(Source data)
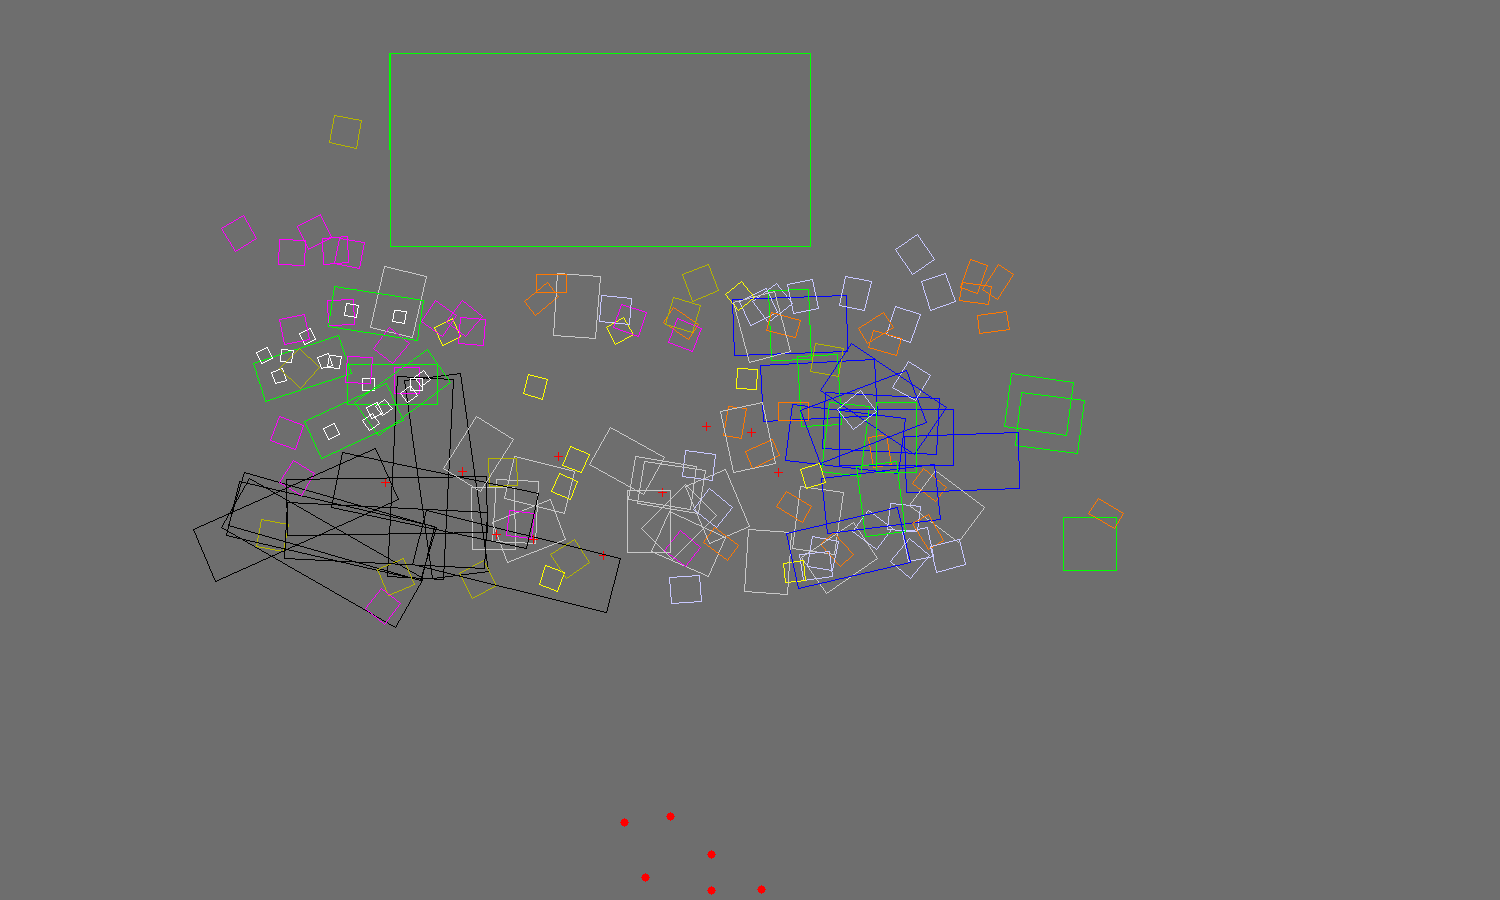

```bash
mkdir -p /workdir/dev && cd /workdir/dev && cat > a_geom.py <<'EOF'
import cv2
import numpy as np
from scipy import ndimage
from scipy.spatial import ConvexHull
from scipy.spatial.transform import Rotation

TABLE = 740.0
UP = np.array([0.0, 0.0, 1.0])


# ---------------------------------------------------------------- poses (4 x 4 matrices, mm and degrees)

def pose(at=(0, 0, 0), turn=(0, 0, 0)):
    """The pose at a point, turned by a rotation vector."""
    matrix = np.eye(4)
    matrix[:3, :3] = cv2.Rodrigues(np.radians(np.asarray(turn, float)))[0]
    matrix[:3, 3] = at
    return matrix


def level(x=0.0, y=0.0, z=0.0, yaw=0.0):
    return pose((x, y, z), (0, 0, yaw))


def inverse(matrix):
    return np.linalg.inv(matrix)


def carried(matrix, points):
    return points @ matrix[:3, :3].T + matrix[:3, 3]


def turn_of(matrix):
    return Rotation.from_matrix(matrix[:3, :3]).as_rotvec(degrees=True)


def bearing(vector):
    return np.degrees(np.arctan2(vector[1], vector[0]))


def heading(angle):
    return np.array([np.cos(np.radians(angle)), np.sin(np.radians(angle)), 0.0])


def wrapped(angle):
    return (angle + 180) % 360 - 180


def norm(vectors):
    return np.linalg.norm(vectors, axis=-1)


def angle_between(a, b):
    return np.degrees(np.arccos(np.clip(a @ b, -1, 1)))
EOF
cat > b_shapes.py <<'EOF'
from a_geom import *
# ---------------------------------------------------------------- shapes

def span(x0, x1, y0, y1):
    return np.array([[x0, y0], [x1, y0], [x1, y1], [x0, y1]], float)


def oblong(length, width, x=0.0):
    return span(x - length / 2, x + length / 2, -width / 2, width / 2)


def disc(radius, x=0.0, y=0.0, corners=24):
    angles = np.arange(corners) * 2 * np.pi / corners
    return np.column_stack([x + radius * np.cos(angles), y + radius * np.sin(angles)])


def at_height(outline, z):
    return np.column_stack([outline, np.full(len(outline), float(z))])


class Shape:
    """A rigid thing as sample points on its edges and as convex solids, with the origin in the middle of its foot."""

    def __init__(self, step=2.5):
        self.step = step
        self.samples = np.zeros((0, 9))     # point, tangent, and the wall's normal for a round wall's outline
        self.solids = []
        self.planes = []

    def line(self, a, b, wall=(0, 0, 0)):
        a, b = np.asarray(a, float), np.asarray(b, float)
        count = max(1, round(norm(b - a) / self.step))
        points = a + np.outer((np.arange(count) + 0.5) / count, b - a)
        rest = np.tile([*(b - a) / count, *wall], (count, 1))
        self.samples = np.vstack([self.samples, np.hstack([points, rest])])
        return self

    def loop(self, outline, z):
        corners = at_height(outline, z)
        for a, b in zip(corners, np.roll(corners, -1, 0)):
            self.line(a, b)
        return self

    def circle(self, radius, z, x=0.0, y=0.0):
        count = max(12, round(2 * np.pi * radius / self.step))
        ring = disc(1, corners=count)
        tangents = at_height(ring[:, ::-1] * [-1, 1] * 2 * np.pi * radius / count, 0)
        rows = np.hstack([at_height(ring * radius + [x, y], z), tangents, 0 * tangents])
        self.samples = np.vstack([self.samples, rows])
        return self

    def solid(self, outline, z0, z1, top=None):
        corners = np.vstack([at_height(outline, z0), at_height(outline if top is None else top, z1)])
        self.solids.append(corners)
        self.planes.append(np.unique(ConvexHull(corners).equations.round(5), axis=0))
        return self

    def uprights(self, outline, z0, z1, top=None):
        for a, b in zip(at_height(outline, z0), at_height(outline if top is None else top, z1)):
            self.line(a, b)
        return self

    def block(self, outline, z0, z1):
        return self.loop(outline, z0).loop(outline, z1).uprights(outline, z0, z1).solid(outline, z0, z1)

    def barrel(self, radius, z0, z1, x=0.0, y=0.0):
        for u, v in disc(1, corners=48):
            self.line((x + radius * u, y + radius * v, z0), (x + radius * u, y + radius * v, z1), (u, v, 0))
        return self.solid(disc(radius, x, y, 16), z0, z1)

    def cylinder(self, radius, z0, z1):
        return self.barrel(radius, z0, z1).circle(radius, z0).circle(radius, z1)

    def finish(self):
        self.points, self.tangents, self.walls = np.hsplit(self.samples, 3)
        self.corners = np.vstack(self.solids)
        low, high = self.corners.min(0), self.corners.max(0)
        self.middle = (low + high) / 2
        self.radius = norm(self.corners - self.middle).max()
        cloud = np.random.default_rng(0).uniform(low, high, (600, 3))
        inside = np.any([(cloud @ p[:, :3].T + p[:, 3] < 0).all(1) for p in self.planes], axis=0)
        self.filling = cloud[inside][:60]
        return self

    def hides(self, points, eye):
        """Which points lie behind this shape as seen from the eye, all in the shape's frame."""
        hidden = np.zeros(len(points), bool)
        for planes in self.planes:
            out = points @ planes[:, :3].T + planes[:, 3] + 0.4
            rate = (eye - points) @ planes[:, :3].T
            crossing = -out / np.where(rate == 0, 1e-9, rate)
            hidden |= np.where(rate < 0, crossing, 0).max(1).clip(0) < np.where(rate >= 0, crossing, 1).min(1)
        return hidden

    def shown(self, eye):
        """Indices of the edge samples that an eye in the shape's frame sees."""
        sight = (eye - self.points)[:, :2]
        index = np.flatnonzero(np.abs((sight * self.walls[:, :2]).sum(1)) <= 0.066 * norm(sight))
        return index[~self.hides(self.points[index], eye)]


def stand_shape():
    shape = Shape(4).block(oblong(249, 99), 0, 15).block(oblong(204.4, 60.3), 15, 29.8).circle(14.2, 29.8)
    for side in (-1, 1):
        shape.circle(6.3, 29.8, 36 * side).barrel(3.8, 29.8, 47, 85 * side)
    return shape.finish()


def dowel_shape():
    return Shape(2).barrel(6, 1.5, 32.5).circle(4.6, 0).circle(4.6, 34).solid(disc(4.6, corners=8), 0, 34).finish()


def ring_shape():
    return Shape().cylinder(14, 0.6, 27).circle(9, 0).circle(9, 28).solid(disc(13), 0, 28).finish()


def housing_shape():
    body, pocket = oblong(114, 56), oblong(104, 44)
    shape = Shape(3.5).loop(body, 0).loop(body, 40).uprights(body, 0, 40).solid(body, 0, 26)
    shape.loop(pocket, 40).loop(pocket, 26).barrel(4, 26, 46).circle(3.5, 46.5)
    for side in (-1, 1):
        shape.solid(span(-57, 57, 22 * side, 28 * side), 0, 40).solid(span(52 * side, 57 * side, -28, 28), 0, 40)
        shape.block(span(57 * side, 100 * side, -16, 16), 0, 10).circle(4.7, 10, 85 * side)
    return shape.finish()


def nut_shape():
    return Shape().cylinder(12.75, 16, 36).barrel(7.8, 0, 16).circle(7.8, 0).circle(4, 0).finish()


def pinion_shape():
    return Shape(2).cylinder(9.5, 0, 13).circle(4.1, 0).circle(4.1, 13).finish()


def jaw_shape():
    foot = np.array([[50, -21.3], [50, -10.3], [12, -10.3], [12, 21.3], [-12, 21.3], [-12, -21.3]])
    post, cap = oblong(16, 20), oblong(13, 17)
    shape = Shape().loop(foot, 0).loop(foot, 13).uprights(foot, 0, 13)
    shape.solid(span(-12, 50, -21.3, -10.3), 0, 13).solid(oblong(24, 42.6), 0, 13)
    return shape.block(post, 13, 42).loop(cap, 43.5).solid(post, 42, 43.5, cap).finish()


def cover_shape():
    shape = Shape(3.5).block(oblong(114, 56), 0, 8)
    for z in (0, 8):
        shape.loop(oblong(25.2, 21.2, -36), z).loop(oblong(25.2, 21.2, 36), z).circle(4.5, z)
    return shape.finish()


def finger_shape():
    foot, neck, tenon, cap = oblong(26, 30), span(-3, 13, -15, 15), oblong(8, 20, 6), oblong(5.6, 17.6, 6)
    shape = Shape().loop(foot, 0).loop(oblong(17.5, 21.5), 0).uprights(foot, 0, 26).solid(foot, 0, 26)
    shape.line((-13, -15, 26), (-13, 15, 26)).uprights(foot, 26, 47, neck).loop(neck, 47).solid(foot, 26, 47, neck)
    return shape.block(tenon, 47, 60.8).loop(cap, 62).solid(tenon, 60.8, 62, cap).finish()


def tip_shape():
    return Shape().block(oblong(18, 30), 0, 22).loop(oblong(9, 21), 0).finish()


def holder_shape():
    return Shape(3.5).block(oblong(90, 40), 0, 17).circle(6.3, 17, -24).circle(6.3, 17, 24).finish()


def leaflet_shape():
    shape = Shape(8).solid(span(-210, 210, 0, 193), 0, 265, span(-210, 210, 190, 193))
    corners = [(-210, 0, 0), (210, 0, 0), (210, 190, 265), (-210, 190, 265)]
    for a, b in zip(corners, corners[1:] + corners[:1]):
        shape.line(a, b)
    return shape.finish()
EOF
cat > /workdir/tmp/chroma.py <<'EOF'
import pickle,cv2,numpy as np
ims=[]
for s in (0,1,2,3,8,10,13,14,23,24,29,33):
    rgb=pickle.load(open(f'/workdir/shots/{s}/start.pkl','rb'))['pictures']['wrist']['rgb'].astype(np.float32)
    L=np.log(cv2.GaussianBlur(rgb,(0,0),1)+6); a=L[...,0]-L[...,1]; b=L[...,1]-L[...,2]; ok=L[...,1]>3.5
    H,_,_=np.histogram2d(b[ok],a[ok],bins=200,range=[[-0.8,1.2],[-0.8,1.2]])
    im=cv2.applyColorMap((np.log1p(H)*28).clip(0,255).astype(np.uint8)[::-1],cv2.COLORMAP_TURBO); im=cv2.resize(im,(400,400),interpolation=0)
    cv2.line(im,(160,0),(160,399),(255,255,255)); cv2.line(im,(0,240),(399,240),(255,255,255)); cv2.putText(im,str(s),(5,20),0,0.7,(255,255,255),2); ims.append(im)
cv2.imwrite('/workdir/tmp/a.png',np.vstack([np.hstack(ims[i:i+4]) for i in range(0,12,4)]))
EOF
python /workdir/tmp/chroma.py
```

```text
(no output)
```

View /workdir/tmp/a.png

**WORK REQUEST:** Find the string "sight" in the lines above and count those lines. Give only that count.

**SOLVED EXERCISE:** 2